Le Parlement européen a condamné le 15 mars 2012 la répression violente à l'encontre de manifestants à Zhanaozen, et il a averti que les négociations sur l'accord de partenariat et de coopération avec le Kazakhstan dépendront des progrès en termes de réformes politiques.
Comment la Suisse, au vue des violations graves des droits de l'homme au Kazakhstan, continue à collaborer avec le régime Nazarbaïev sans demander des garanties en matière de respect des droits de l'homme ainsi que le respect des décisions prises au niveau européen ?
Stellungnahme des Bundesrates
La Suisse a des échanges suivis avec les autorités du Kazakhstan sur la question des droits de l'homme. Elle entretient également un dialogue régulier avec le bureau de l'ombudsman et la société civile. Notre ambassade sur place soutient par ailleurs des projets menés par des ONG locales dans les domaines de la migration et de la liberté d'expression.
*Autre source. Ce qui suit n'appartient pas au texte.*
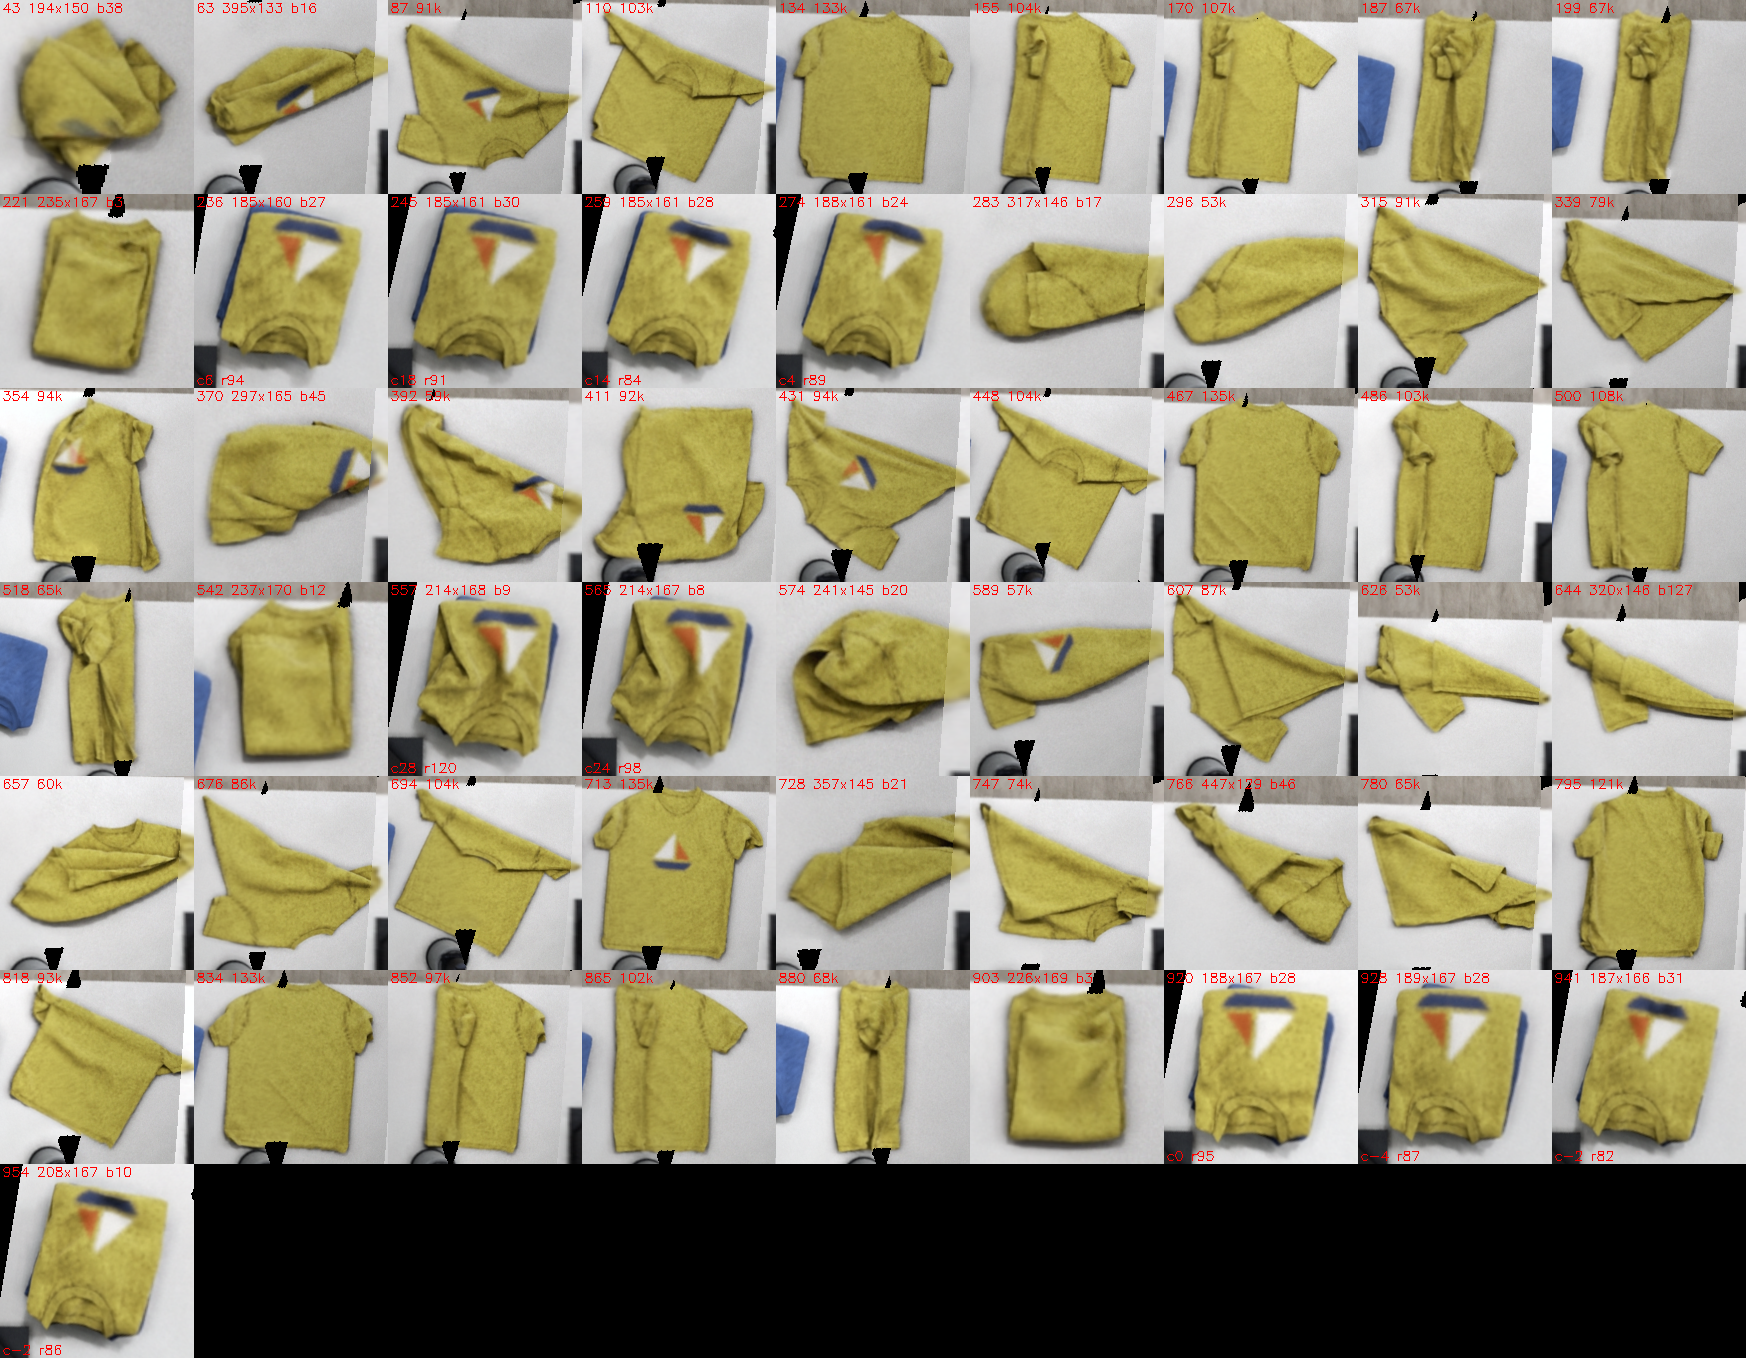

Elle a notamment effectué de nombreuses démarches en lien avec l'emprisonnement du défenseur des droits de l'homme, Monsieur Zhovtis, qui a été libéré en février 2012. La question de la torture est et reste également un sujet de préoccupation pour la Suisse, qui avait déjà pris note des propositions de suivi du Rapporteur spécial contre la torture de l'ONU, en visite sur place en 2009, et dont le mandat est soutenu par le DFAE au moyen de la mise à disposition d'un détachement.
Au Conseil des droits de l'homme, la Suisse est intervenue dans le cadre de l'Examen périodique du Kazakhstan en 2010 et suivra l'avancement des recommandations effectuées en vue du deuxième cycle d'examen en 2014, auquel elle participera à nouveau.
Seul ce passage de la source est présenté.